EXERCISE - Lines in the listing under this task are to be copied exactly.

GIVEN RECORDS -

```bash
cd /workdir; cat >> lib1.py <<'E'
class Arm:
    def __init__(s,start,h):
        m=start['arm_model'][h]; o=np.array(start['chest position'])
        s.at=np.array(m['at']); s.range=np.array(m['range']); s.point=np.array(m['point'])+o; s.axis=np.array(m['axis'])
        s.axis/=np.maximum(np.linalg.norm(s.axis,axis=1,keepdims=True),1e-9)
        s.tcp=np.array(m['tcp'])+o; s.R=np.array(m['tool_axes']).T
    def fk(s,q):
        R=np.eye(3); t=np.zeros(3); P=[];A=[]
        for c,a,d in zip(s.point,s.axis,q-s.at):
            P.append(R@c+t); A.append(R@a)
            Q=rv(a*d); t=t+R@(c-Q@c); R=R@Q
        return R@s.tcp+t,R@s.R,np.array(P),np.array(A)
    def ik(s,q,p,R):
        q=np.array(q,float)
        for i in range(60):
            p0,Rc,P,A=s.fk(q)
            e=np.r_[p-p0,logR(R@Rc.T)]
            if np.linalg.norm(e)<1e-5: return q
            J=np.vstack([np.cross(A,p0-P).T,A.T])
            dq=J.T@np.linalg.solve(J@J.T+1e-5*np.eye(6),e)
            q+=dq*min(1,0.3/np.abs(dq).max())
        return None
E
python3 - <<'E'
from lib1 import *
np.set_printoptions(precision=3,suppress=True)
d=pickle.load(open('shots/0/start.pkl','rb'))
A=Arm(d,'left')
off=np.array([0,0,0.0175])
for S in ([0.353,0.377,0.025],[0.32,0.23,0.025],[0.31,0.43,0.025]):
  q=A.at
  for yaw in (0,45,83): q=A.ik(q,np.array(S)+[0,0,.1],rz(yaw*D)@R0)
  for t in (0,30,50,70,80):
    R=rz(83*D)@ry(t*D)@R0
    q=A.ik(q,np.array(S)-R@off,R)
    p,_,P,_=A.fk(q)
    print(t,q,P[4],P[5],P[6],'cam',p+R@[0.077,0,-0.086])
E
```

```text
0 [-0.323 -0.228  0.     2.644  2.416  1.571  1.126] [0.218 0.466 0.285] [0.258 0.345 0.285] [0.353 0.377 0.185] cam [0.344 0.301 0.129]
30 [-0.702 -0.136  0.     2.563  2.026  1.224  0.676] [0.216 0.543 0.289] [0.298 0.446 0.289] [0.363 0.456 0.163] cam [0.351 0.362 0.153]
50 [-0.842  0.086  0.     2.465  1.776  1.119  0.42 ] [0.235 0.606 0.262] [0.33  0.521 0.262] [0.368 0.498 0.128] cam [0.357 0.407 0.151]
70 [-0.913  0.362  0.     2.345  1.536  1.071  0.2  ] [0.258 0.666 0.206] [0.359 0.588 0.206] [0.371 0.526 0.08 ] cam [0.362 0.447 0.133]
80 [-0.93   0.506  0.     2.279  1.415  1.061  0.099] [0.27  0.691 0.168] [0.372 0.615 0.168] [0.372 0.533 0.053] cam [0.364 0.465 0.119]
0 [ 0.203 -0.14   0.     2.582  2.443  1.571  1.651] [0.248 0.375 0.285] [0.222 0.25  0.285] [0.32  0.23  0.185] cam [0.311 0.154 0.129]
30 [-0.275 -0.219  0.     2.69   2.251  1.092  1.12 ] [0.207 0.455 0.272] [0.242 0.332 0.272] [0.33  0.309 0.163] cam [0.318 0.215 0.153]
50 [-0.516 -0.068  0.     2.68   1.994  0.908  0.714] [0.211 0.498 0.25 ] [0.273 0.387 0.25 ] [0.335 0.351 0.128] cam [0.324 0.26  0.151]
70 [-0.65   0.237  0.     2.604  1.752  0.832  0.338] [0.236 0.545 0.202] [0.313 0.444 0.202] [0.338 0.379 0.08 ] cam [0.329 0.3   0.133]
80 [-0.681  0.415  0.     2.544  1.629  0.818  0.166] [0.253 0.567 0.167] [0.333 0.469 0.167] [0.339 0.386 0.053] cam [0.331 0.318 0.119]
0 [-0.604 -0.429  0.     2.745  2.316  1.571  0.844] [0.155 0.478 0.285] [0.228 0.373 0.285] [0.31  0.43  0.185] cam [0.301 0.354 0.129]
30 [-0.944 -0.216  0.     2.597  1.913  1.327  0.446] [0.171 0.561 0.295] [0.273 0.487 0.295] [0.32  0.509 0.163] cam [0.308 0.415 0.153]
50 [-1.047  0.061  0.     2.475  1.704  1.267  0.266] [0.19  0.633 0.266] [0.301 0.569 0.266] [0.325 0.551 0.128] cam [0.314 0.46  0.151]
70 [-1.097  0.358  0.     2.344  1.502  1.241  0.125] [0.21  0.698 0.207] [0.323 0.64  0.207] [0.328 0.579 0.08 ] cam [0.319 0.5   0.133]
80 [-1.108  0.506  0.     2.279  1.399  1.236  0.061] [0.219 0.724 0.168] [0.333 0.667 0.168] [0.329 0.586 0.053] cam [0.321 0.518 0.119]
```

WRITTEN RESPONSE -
```bash
cd /workdir; cat >> lib1.py <<'E'
class Arm:
    def __init__(s,start,h):
        m=start['arm_model'][h]; o=np.array(start['chest position'])
        s.at=np.array(m['at']); s.range=np.array(m['range']); s.point=np.array(m['point'])+o; s.axis=np.array(m['axis'])
        s.axis/=np.maximum(np.linalg.norm(s.axis,axis=1,keepdims=True),1e-9)
        s.tcp=np.array(m['tcp'])+o; s.R=np.array(m['tool_axes']).T
    def fk(s,q):
        R=np.eye(3); t=np.zeros(3); P=[];A=[]
        for c,a,d in zip(s.point,s.axis,q-s.at):
            P.append(R@c+t); A.append(R@a)
            Q=rv(a*d); t=t+R@(c-Q@c); R=R@Q
        return R@s.tcp+t,R@s.R,np.array(P),np.array(A)
    def ik(s,q,p,R):
        q=np.array(q,float)
        for i in range(60):
            p0,Rc,P,A=s.fk(q)
            e=np.r_[p-p0,logR(R@Rc.T)]
            if np.linalg.norm(e)<1e-5: return q
            J=np.vstack([np.cross(A,p0-P).T,A.T])
            dq=J.T@np.linalg.solve(J@J.T+1e-5*np.eye(6),e)
            q+=dq*min(1,0.3/np.abs(dq).max())
        return None
E
python3 - <<'E'
from lib1 import *
np.set_printoptions(precision=3,suppress=True)
d=pickle.load(open('shots/0/start.pkl','rb'))
A=Arm(d,'left')
off=np.array([0,0,0.0175])
for S in ([0.353,0.377,0.025],[0.32,0.23,0.025],[0.31,0.43,0.025]):
  q=A.at
  for yaw in (0,45,83): q=A.ik(q,np.array(S)+[0,0,.1],rz(yaw*D)@R0)
  for t in (0,30,50,70,80):
    R=rz(83*D)@ry(t*D)@R0
    q=A.ik(q,np.array(S)-R@off,R)
    p,_,P,_=A.fk(q)
    print(t,q,P[4],P[5],P[6],'cam',p+R@[0.077,0,-0.086])
E
```

```text
0 [-0.323 -0.228  0.     2.644  2.416  1.571  1.126] [0.218 0.466 0.285] [0.258 0.345 0.285] [0.353 0.377 0.185] cam [0.344 0.301 0.129]
30 [-0.702 -0.136  0.     2.563  2.026  1.224  0.676] [0.216 0.543 0.289] [0.298 0.446 0.289] [0.363 0.456 0.163] cam [0.351 0.362 0.153]
50 [-0.842  0.086  0.     2.465  1.776  1.119  0.42 ] [0.235 0.606 0.262] [0.33  0.521 0.262] [0.368 0.498 0.128] cam [0.357 0.407 0.151]
70 [-0.913  0.362  0.     2.345  1.536  1.071  0.2  ] [0.258 0.666 0.206] [0.359 0.588 0.206] [0.371 0.526 0.08 ] cam [0.362 0.447 0.133]
80 [-0.93   0.506  0.     2.279  1.415  1.061  0.099] [0.27  0.691 0.168] [0.372 0.615 0.168] [0.372 0.533 0.053] cam [0.364 0.465 0.119]
0 [ 0.203 -0.14   0.     2.582  2.443  1.571  1.651] [0.248 0.375 0.285] [0.222 0.25  0.285] [0.32  0.23  0.185] cam [0.311 0.154 0.129]
30 [-0.275 -0.219  0.     2.69   2.251  1.092  1.12 ] [0.207 0.455 0.272] [0.242 0.332 0.272] [0.33  0.309 0.163] cam [0.318 0.215 0.153]
50 [-0.516 -0.068  0.     2.68   1.994  0.908  0.714] [0.211 0.498 0.25 ] [0.273 0.387 0.25 ] [0.335 0.351 0.128] cam [0.324 0.26  0.151]
70 [-0.65   0.237  0.     2.604  1.752  0.832  0.338] [0.236 0.545 0.202] [0.313 0.444 0.202] [0.338 0.379 0.08 ] cam [0.329 0.3   0.133]
80 [-0.681  0.415  0.     2.544  1.629  0.818  0.166] [0.253 0.567 0.167] [0.333 0.469 0.167] [0.339 0.386 0.053] cam [0.331 0.318 0.119]
0 [-0.604 -0.429  0.     2.745  2.316  1.571  0.844] [0.155 0.478 0.285] [0.228 0.373 0.285] [0.31  0.43  0.185] cam [0.301 0.354 0.129]
30 [-0.944 -0.216  0.     2.597  1.913  1.327  0.446] [0.171 0.561 0.295] [0.273 0.487 0.295] [0.32  0.509 0.163] cam [0.308 0.415 0.153]
50 [-1.047  0.061  0.     2.475  1.704  1.267  0.266] [0.19  0.633 0.266] [0.301 0.569 0.266] [0.325 0.551 0.128] cam [0.314 0.46  0.151]
70 [-1.097  0.358  0.     2.344  1.502  1.241  0.125] [0.21  0.698 0.207] [0.323 0.64  0.207] [0.328 0.579 0.08 ] cam [0.319 0.5   0.133]
80 [-1.108  0.506  0.     2.279  1.399  1.236  0.061] [0.219 0.724 0.168] [0.333 0.667 0.168] [0.329 0.586 0.053] cam [0.321 0.518 0.119]
```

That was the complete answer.